From my front door – the beauty of central California. 5D, 200mm ‘L’, 1/1000, f/4, ISO 400

The ability to make localized graduated adjustments is powerful and Adobe’s implementation superb. It bears watching those videos as there are so few adjustment buttons that you have to learn how they work, but the engineering and user interface are remarkably elegant. Indeed, it was Lightroom’s far more intuitive user interface and logical work flow that made me abandon Aperture. Not to mention the general slugishness of the Apple application regardless, it seems, of how current or fast your computer is. Lightroom flies, the slowest step being localized adjustment brush operations which take a second or so to register on my MacBook (4gB RAM, 2.1gHz C2D CPU).

By the way, when you first fire up Lightroom 2 it will convert your Lightroom 1 catalog for use with the new version, but it also leaves the original Version 1 catalog untouched in the event you decide not to upgrade. (The on screen narrative does not make this clear, implying that your original files are lost).
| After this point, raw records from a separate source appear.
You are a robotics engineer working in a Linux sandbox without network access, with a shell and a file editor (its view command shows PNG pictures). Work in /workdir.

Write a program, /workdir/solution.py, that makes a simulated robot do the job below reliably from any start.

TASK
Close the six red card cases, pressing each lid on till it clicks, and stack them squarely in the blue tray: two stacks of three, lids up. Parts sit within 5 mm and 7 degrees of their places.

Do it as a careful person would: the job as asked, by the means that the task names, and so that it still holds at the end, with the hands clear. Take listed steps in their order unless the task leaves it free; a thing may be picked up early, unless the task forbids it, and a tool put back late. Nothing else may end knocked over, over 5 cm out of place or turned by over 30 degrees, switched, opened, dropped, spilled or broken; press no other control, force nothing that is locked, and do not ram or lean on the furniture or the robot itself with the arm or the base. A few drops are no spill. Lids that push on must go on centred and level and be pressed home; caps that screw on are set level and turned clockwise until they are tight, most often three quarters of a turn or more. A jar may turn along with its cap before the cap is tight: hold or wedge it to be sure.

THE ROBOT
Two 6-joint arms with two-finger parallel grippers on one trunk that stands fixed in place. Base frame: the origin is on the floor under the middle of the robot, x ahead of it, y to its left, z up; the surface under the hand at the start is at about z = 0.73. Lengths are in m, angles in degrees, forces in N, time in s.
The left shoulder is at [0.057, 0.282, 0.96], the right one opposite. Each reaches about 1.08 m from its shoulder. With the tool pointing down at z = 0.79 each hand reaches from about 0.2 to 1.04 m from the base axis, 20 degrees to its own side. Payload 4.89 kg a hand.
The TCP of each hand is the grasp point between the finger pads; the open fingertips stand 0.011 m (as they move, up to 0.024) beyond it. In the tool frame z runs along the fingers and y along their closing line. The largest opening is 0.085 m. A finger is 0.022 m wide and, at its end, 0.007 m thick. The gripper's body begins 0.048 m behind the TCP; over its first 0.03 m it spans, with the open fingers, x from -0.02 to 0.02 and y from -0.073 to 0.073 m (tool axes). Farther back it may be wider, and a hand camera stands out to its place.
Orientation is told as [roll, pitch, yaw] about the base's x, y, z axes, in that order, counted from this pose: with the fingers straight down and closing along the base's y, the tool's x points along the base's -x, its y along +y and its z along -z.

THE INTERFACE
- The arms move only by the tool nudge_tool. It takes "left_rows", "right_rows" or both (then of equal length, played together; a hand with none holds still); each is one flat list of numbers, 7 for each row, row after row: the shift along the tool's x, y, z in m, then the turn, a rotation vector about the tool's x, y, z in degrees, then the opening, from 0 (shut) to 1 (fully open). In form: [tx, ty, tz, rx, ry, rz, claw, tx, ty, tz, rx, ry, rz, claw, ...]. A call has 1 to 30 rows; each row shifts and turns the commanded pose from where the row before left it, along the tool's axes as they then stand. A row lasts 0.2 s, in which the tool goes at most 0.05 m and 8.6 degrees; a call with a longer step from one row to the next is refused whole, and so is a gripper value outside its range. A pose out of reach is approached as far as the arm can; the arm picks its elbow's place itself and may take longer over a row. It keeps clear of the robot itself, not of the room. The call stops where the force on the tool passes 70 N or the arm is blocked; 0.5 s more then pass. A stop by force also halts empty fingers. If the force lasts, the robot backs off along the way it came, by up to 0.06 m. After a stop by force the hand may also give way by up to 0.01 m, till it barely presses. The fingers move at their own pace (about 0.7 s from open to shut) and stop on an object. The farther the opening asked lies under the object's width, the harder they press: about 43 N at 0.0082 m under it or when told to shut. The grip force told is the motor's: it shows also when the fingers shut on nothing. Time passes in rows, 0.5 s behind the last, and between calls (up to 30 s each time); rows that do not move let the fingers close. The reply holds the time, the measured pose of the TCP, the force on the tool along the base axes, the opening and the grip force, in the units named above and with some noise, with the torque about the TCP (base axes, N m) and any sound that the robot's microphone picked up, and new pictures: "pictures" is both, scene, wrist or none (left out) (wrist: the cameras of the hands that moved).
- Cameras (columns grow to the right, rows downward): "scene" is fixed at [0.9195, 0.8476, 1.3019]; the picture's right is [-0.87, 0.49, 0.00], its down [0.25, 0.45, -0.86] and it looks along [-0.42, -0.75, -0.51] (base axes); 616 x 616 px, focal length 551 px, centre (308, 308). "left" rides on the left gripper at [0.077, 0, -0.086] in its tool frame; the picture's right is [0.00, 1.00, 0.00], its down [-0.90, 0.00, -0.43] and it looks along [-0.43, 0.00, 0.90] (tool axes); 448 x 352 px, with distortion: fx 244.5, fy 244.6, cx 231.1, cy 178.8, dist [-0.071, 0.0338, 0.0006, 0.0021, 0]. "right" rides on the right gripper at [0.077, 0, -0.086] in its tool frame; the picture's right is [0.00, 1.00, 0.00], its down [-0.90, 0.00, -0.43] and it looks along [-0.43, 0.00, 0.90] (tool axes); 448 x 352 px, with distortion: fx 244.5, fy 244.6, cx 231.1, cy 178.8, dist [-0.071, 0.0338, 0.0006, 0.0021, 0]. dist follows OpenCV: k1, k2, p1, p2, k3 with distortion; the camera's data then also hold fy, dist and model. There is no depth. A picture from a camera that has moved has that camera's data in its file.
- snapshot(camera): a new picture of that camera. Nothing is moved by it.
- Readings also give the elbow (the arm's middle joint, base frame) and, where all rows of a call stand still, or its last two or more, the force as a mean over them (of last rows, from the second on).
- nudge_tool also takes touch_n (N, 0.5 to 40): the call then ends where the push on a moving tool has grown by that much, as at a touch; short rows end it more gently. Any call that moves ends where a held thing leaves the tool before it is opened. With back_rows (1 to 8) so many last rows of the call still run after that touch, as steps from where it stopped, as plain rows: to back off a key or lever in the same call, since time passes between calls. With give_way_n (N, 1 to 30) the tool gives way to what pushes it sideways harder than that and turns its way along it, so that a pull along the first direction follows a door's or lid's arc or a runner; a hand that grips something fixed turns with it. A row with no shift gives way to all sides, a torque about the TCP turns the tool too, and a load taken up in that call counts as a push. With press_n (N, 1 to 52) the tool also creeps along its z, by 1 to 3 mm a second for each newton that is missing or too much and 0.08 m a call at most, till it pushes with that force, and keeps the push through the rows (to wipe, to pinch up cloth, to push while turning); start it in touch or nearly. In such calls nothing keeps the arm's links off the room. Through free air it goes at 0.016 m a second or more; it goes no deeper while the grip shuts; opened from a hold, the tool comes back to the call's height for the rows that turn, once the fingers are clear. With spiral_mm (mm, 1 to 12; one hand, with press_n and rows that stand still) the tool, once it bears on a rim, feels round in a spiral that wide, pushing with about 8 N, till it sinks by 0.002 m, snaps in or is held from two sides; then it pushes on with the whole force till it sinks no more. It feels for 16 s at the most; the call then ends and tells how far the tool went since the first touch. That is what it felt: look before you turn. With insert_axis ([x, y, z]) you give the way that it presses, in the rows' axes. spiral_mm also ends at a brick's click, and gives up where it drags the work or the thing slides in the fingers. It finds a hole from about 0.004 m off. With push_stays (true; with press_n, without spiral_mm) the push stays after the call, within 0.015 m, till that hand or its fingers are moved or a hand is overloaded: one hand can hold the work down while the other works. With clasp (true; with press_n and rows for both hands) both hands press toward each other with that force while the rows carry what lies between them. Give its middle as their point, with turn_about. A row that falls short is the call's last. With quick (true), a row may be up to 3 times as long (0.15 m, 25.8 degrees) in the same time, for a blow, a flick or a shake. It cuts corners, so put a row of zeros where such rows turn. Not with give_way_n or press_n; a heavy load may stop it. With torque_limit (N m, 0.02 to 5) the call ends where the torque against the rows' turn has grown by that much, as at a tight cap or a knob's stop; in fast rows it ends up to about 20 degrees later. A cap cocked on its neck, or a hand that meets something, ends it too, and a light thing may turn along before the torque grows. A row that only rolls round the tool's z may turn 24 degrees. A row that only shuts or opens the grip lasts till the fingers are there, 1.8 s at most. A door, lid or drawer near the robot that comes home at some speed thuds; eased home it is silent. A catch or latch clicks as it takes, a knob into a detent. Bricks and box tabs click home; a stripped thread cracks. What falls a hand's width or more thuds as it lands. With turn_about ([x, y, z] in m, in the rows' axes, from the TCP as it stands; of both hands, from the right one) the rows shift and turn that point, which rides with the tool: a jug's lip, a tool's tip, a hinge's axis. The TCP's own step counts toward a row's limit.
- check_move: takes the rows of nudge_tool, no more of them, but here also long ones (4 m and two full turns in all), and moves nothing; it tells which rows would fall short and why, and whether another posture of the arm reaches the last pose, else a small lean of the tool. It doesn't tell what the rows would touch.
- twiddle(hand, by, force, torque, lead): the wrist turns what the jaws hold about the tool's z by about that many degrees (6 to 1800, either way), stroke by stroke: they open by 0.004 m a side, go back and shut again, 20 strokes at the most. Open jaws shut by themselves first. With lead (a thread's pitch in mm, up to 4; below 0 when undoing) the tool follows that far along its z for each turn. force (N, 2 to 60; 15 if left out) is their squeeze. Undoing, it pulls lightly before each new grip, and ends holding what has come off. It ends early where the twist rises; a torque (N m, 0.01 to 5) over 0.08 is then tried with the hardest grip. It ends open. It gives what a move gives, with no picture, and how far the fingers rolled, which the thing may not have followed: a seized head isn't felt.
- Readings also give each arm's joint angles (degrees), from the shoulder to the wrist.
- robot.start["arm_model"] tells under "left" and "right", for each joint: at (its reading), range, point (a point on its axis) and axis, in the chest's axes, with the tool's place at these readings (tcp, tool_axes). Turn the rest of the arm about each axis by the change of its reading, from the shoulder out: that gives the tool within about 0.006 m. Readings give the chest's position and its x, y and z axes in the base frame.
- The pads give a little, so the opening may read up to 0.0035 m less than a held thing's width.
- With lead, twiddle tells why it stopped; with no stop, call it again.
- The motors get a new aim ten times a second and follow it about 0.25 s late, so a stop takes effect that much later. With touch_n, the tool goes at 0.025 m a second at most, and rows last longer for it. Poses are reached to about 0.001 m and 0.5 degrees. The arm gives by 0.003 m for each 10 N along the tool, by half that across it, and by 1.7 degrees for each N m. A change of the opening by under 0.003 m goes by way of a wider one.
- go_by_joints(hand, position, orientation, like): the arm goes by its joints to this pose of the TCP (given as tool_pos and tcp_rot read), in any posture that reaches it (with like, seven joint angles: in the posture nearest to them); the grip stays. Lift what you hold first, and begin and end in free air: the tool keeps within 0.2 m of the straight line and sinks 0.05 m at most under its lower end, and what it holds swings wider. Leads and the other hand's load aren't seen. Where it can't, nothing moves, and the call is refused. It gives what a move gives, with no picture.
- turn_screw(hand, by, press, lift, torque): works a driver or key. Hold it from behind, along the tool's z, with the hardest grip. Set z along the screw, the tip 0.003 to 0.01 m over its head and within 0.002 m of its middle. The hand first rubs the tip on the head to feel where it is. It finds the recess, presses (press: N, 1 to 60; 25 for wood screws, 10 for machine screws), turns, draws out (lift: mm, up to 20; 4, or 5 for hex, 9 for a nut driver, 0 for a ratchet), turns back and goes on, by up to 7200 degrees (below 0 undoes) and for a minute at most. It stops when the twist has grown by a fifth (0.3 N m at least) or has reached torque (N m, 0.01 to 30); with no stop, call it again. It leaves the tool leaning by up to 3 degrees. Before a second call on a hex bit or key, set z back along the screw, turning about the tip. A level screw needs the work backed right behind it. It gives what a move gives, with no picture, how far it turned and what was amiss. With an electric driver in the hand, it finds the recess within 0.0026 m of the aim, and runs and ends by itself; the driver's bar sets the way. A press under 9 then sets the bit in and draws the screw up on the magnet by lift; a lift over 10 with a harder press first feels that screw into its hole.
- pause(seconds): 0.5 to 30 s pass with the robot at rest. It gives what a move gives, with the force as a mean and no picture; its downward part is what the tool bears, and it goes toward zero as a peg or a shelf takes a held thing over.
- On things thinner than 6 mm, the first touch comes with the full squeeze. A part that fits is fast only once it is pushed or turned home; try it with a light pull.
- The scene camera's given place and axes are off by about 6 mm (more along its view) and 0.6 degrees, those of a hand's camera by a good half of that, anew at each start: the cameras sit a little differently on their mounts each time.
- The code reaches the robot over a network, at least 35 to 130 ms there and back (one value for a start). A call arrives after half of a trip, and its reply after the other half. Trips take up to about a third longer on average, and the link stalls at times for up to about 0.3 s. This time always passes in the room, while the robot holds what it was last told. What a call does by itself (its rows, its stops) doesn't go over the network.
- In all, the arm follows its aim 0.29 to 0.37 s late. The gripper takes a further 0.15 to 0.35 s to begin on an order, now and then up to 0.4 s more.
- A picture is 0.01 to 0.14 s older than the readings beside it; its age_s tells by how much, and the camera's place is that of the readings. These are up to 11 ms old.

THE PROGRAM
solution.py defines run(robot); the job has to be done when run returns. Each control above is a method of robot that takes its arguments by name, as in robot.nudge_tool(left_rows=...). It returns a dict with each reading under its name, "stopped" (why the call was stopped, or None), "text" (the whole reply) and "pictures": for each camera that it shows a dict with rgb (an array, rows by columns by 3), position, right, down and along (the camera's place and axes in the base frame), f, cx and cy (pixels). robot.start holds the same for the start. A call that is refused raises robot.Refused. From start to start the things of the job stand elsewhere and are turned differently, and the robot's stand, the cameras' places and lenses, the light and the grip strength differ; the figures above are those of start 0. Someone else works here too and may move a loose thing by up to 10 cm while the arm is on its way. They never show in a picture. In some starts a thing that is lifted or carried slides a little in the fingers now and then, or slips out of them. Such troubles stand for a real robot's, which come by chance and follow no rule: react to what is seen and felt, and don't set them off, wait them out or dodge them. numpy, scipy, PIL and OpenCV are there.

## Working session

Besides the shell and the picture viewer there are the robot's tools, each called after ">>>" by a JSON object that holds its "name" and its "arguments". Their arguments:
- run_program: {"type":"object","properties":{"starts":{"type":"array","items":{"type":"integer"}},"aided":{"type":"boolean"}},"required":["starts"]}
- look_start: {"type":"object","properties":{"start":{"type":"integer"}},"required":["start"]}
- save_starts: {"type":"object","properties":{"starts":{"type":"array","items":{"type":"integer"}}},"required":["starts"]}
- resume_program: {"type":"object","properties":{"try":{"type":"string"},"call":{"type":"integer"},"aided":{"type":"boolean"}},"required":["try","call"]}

Nice – no need for yet another back-up, though I made one just in case. You should too.

Finally, this screen snap shows the area to which I have applied the graduated effect – the dot is the center point above which things darken. You can also see that I have sloped the graduated density area to replicate the natural slope of the horizon – just drag up or down on one side to slope the area affected.

Lightroom 2 is beginning to look like a keeper.

As for these guys, well, I would be looking for a new day job in their place:


Yesterday’s hardware. Yesterday’s concept.

And if you have a big investment in these, well, sell them in a yard sale and the proceeds may just pay for the upgrade to Lightroom 2!